Not only in Ladakh, India losing ground in Bangladesh too (Part-II)

DM Monitoring

Renowned BBC journalist and author Subir Bhaumik – the Editorial Director at Eastern Link in India – has been one of the most active warriors of the Indian government (widely believed in Bangladesh to be an employee of the RAW) in the realm of propaganda warfare, against Bangladesh.
He is a hyperbolic, sensationalist writer, whose writings on Bangladesh is full of inaccuracies and blatant lies, which often demonise the country as one on the verge of becoming a dysfunctional state, and tarnish the image of the BNP as the promoter of Islamist militancy along with the Jamaat-e-Islami. Quite frequently, he loves to invent the bogey of Islamist terrorism in Bangladesh.
Last but not least, his liking for the Awami League is obvious; and his portrayal of the party, its leaders, and even generals toeing the Awami line as “secular” and “pro-Liberation” tell us a thousand tales about his real intent, and who he has been working for during the last three decades or so!
Recently, he has come up with a couple of stories about some impending troubles in Bangladesh, pinpointing the BNP, Jamaat-e-Islami, and Tareque Zia as the most disruptive and destabilizing factors in Bangladesh, including a military takeover against the Hasina Regime and a recrudescence of Islamist terrorism in the country.
Bhaumik wrote an article around the 2014 Bangladesh national elections about the theory of the “string of pearls” to expose the strategy behind China’s endeavour to build deep seaports in Pakistan, Sri Lanka and Bangladesh.

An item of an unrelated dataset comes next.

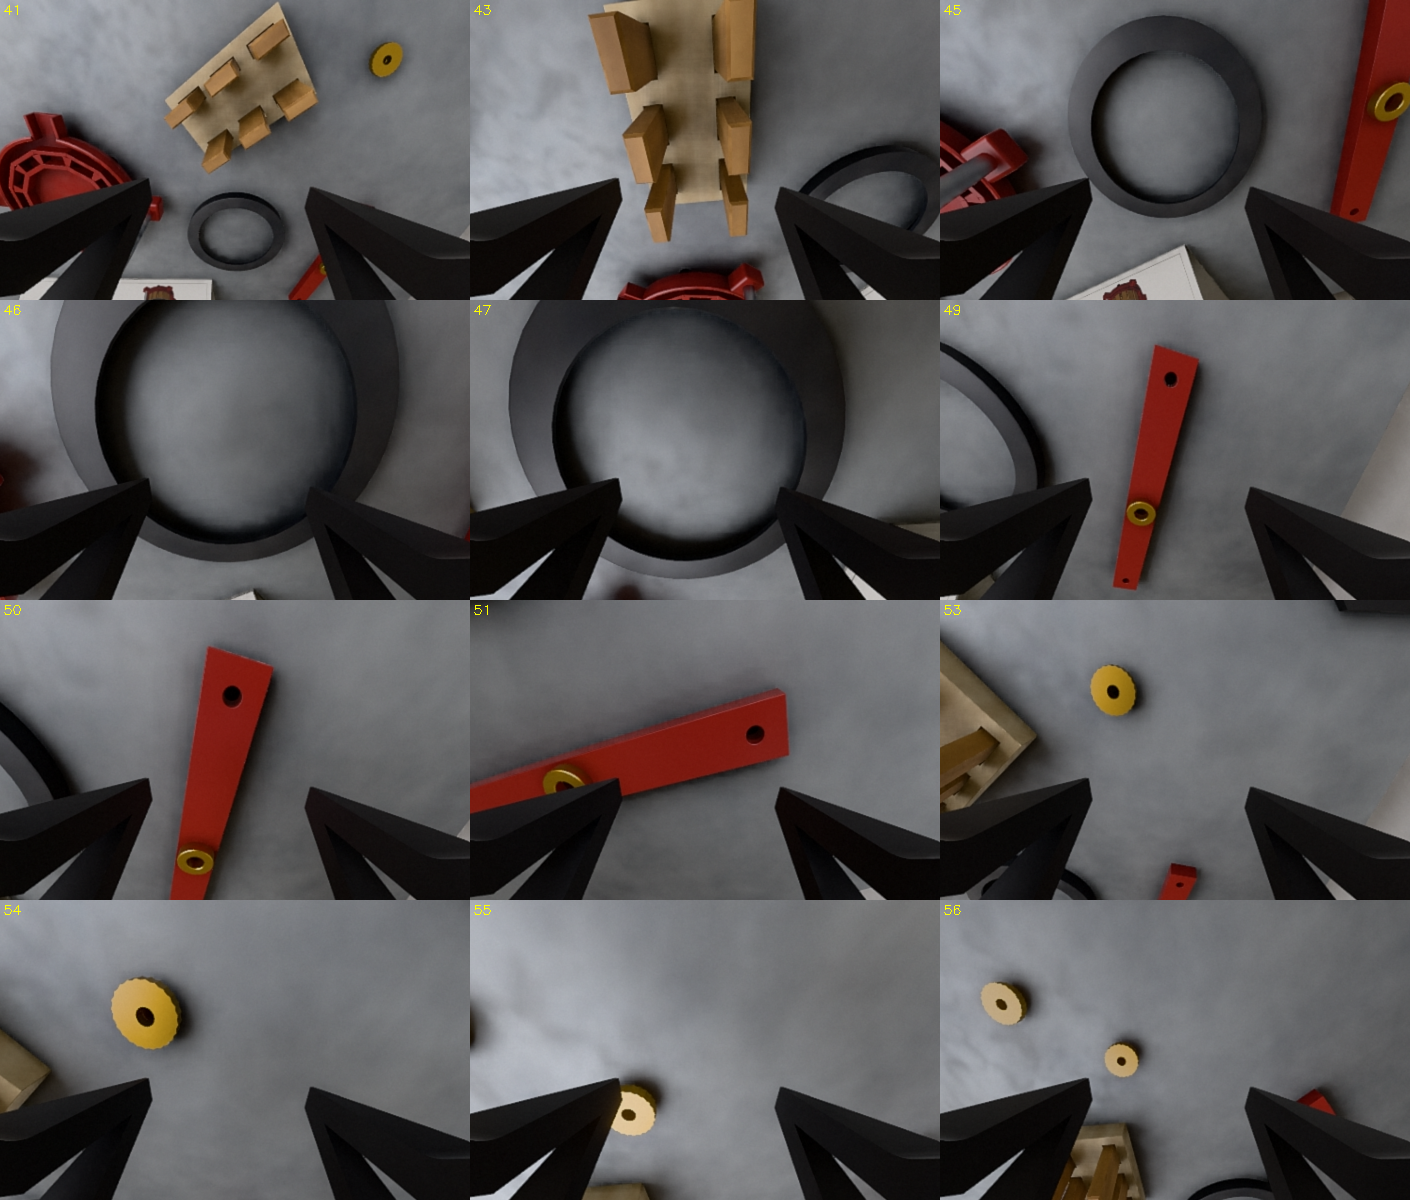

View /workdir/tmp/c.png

At that time, China had built the Gwadar deep seaport in Baluchistan and the Hambantota deep seaport in Sri Lanka and was very deeply interested in building the proposed Sonadia deep seaport in Bangladesh.
He wrote the piece when New Delhi was worried that a change of government in Bangladesh would give China the advantage to complete the missing string in its “string of pearl” strategy. That did not happen because the pro-Indian Awami League government returned to power, helped by the Manmohan Singh GovernmentInterestingly, the Indian elections in May 2014 gave China the opportunity that it was looking for.
The defeat of the Congress Party in the Indian elections made Sheikh Hasina nervous about the BJP government, apprehending Modi would not legitimise her government through the farcical polls in January 2014.
And that Hasina would seek Chinese support to keep her regime afloat, as she did not want to go through the process of holding fresh election in Bangladesh, for the obvious reason!
Subir Bhumik was concerned with the Chinese initiatives that he felt was a Chinese plan to choke India like a necklace around its neck. In his 2018 piece (on 26th November) he also apprehended that China would win the hearts and minds of Bangladeshis by promising a mega $30 billion investment in the country, while India spent $7 billion on infrastructure projects in Bangladesh “much of it to facilitate connectivity to India’s own remote northeast”.